I didn't want to read and run.

@angryandscared1 I'm so sorry this happened to you. You were raped and you should absolutely end the relationship and go to the police. However this is much easier said than done. Please contact nearby charities that specialise in this area and speak to them.

In the meantime can you ask him to leave, or leave with your baby and stay somewhere safe? Can you confide in someone who can be with you as you process this?

Whatever you decide this will be a process that will take time. My thoughts are with you and I hope you get the care and help that you need.

QueenSue · 07/11/2021 11:18

Thinking about you angryandscared1, I hope you're getting real life support.

angryandscared1 · 07/11/2021 11:25

I am feeling very lost and alone this morning. He is back to help with baby and get more of his stuff then he will be leaving again. He said he was lying awake "worrying" last night and "he wishes he could go back and turn back the clock". I think the gist of it is he is worried I'm going to report him. He hasn't had a sleepless night feeling like shit for hurting me, he's worrying about the consequences for himself. Says it all really. I've had all the "I love you" stuff as well... Hmm

OP posts:
ChargingBuck · 07/11/2021 11:27

@Throughabushbackwards

People who are shocked that a policeman would behave like this - have you been living under a rock throughout all of the Sarah Everard reporting? There is a definite culture of misogynistic behaviour in the police that is now being brought out into the open.

I hope you're ok this morning OP and that you have a plan to escape this horrible manThanks

Thank you for this important broadcast, Head Girl.

I don't imagine a single one of us is shocked because of unawareness. We're shocked because it adds a level of complication to an already stressful & scary situation for OP. You can stand down now.

BackBackBack · 07/11/2021 11:34

@angryandscared1

I am feeling very lost and alone this morning. He is back to help with baby and get more of his stuff then he will be leaving again. He said he was lying awake "worrying" last night and "he wishes he could go back and turn back the clock". I think the gist of it is he is worried I'm going to report him. He hasn't had a sleepless night feeling like shit for hurting me, he's worrying about the consequences for himself. Says it all really. I've had all the "I love you" stuff as well... Hmm
You sound as if you are being clear-headed about this, which is great. You are absolutely right to recognise his lack of concern about you - and the fact that he's actually only worried about his job. Very telling he wants to be able to turn the clock back, because this absolutely confirms that he KNOWS what he did was wrong.

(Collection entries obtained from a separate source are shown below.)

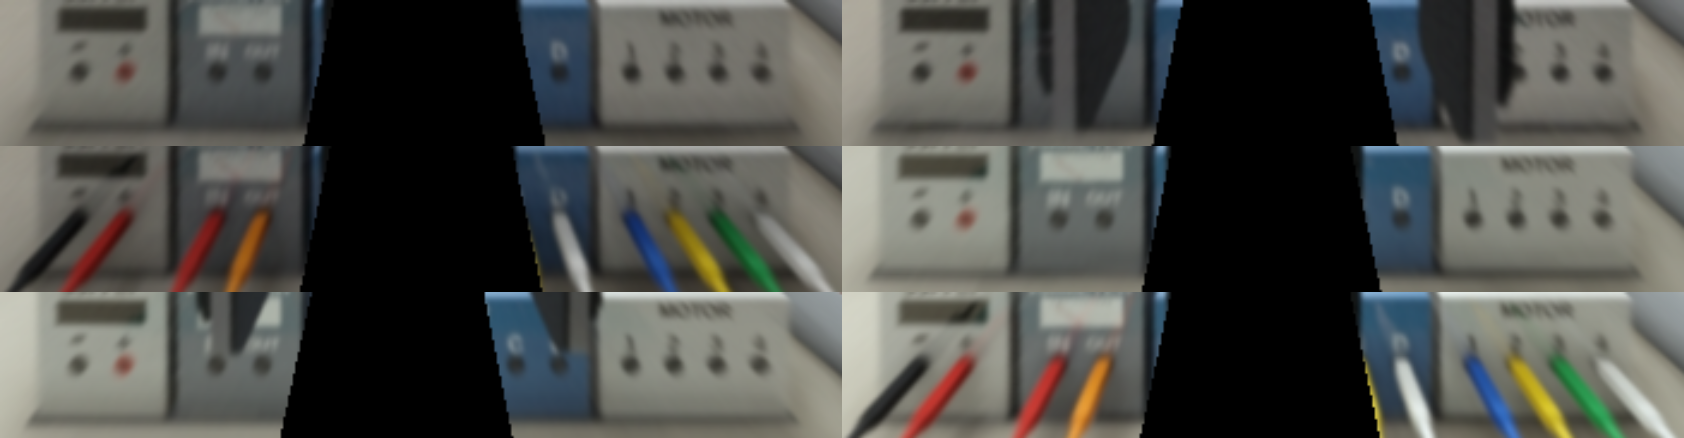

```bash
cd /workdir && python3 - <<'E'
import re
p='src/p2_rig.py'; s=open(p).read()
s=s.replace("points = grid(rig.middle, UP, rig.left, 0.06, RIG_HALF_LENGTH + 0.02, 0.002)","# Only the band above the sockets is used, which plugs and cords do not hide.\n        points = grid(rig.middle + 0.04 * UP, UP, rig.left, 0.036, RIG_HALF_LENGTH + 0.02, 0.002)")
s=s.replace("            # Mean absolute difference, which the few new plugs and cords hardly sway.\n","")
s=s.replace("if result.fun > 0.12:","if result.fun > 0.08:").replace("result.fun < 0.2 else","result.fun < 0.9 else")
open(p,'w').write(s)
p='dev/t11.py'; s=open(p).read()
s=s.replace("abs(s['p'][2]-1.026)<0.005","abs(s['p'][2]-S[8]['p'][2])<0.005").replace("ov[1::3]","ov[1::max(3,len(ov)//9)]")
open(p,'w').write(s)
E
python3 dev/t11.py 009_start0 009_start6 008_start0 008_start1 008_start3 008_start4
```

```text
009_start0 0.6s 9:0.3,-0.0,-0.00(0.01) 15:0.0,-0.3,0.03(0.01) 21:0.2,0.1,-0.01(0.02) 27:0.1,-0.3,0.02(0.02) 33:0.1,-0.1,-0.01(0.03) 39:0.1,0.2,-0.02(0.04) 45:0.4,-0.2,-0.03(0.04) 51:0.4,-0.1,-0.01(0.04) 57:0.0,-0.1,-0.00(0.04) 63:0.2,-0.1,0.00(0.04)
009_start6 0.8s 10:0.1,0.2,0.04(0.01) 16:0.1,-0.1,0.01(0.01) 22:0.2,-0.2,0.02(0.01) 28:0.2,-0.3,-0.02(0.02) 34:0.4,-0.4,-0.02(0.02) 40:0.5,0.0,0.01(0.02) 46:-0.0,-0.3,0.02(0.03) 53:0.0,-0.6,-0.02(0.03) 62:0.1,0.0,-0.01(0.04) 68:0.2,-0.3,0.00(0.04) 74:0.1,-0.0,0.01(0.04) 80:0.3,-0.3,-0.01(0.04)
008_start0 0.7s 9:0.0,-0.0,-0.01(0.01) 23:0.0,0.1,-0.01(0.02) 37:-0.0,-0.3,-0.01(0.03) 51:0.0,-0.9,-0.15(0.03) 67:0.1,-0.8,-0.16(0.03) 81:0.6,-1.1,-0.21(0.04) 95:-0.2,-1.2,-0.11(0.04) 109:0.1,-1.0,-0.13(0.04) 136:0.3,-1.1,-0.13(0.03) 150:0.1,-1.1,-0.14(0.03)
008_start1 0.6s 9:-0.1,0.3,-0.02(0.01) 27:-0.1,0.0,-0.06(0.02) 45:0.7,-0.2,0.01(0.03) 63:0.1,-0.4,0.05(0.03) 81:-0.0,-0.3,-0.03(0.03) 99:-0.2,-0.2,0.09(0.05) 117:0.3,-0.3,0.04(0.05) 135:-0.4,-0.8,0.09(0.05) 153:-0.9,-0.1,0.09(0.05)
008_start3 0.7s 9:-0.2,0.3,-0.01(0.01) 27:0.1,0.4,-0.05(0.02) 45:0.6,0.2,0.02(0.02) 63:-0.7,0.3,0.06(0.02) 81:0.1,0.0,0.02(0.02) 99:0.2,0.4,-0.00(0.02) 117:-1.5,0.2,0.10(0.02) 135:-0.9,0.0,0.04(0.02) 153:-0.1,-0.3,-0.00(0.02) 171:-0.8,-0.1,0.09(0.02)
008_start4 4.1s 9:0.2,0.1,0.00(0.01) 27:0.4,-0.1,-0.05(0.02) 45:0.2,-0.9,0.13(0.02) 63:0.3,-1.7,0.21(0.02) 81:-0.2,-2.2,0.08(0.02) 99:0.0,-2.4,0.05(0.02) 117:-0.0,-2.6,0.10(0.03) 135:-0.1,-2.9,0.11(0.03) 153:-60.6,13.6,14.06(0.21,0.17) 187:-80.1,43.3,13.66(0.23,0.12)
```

What are your plans for today?

ChristmasGrogu · 07/11/2021 11:35

Huge well done for seeing through his facade OP, but sorry this has happened to you again. He doesn’t care for you, only for himself. Do whatever you need to do for you to feel safe and move on, whether that’s reporting/telling friends/speaking to the various charities listed or getting checked by your GP. There is no right or wrong way to act or to report, it’s what you need to do to get through this. You are being a fantastic mum for not staying with him just for help with childcare, you are giving your child the best chance in life to not let this happen to them having grown up seeing it as normal behaviour. You have protected them from that in their future, you, awesome you.

NadiaVulvokov · 07/11/2021 11:36

Sorry to hear you feel alone and scared @angryandscared1

You’re going down the right road to split. And I think you’ve got a good grasp of the dynamic there that he’s scared of consequences rather than remorseful.

Wish I could give you a hug. Keep going, you’ve got this.